CONFESSIONS
The Time I Wish I’d Embraced Toxic Masculinity
One of the few physical fights I got into during K-12 school is one I keep replaying over and over again in my head
Throughout the first two decades of my life, I was the kid who always got picked on during school. And when I say “picked on,” I mean sexually-harassed, verbally-assaulted, and shunned by my peers.
Upon reflection, there were a number of reasons why I didn’t fight back. My dad was strict, and hammered obedience into the mindsets of myself and my sister. I carried that with me to school. Coupled with being autistic, I somehow got it in my head that if I spoke up for myself, used swear words, or engaged in physical self-defense — I would be punished, and the teachers would humiliate me for failing to follow the rules.
And there was some truth to that. In my school district, at least — many teachers seemed to make a conscious effort to be harder on us “good kids” if we ever stepped out of line. While the “bad kids” would still get disciplined, it appeared to be doled out with an aura of exasperated defeatism from the faculty members who had to deal with them.
Apparently, most of these hooligans were “lost causes” in the eyes of teachers, administrators, and aides. Therefore, some of the faculty only reprimanded them by halfheartedly going through the motions.
On the other hand, if you were a “good kid” like me — there was still some hope for you, in the eyes of authority figures. If we even sneezed with a hint of snide condescension, we’d be swiftly and unequivocally “put in our place.” Probably to keep us from falling in with the wrong crowd at an early age.
This was the culture into which I’d been absorbed when I began the Third Grade.
After three grade levels of education, I still had zero real friends. There were kids with whom I was casually friendly, but I never socialized outside of school. My interests and hobbies differed from those of most boys. I loved creative writing, photography, watching TV, reading storybooks, playing with “girly” toys, and expanding my imagination to become a problem-solver.
A majority of boys — at least at my school — appeared to be obsessed with sports, roughhousing, and enjoying the outdoors.
This schism apparently captured the attention of Luke, one of my classmates. He would make cocky statements to me at lunch, on the playground, or at other times when there was no adult in the room. He demeaned me for my interests; at the time, I was a huge fan of The Simpsons (which was in only its second season). Luke thought The Simpsons were freaks who looked like their faces were covered with paper bags. He preferred G.I. Joe, which I told him I found boring. Luke didn’t understand how I could believe that.
“It’s about guys in the military,” he corrected me.
Is it possible for one boy to “boysplain” something to another boy?
Ironically enough, as I inched closer to middle school, I would come to loathe The Simpsons. Its gross-out humor and awkward meta narrative eventually became a permanent turnoff for me. So…maybe Luke was onto something, there?

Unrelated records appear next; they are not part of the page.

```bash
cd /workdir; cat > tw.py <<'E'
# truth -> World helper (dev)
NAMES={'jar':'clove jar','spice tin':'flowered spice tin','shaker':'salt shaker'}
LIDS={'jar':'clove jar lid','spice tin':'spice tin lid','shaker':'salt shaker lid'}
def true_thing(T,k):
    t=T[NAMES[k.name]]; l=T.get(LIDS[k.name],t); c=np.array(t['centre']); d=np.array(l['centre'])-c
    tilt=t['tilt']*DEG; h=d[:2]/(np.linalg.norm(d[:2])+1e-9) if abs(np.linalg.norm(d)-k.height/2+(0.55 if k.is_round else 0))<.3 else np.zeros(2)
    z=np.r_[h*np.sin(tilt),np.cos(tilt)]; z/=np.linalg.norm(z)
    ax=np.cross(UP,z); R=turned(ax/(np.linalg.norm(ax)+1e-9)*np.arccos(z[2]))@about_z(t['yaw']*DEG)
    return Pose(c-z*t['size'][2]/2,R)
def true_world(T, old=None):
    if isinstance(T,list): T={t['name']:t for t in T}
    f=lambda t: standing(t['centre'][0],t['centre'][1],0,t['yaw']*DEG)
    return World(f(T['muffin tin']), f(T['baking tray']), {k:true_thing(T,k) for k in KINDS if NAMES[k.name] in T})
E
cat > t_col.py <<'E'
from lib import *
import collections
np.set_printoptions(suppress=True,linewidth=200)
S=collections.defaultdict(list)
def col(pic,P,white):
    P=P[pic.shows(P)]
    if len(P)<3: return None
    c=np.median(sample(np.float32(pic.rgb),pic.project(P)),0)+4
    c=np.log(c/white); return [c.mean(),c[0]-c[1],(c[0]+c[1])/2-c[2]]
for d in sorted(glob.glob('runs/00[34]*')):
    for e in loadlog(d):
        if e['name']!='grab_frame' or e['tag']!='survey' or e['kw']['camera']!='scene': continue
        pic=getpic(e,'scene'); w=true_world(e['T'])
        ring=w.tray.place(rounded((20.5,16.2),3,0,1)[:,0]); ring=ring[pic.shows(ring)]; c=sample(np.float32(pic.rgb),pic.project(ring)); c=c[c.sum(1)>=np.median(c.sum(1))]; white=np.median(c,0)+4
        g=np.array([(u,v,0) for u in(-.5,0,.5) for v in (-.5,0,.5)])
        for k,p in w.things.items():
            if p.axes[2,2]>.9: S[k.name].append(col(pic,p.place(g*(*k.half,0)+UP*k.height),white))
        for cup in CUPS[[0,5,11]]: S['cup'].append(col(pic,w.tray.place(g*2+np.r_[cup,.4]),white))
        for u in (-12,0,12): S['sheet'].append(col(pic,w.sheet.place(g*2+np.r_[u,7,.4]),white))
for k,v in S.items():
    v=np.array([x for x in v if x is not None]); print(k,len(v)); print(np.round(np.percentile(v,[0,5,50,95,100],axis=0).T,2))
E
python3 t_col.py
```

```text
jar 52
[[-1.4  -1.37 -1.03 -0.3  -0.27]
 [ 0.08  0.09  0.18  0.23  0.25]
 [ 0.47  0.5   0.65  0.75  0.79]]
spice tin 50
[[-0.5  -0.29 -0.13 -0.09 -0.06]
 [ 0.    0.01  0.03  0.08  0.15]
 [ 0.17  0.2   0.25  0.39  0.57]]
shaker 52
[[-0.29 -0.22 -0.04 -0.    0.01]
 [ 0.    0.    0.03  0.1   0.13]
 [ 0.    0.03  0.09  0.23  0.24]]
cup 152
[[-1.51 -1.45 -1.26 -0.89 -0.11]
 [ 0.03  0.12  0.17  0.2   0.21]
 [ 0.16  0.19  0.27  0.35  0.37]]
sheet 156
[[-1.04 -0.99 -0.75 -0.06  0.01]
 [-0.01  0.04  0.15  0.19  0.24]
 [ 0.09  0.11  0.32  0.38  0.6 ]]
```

But then he’d shove me. He waited until there was no playground aide or authority figure in the vicinity. And then he’d slam me against the building’s brick wall. Or he’d pull my winter hat down over my head. Or he’d push me down to the ground.
Luke was regularly doing these things to intimidate me and make me feel shitty. He wanted me to know my place in the social hierarchy. Perhaps he had a rough homelife of his own, and so he was taking it out on me as an easy target?
It’s one thing to be excluded by your peers, socially. It’s another thing to be directly and intentionally preyed upon. I suffered in silence, because I’d been trained to believe that fighting back would result in a harsh punishment for me.
Here’s the interesting part: Luke didn’t necessarily have all the characteristics that society tends to associate with bullies when stereotyping them. Academically, he was smart and earned good grades. He didn’t openly mouth off to teachers. And, to this day, I still don’t know the specifics of his family circumstances…but there was nothing in his demeanor to suggest that he was living in an environment that would commonly get him labeled as “trailer trash.”
Luke had plenty of alpha male qualities without necessarily having alpha male status itself, within our grade’s hierarchy.
The Fight
In the Spring of 1991, after 6–7 months of constant harassment from Luke, I’d had enough and reached my breaking point. I could no longer bear to be looking over my shoulder every time we went out for recess.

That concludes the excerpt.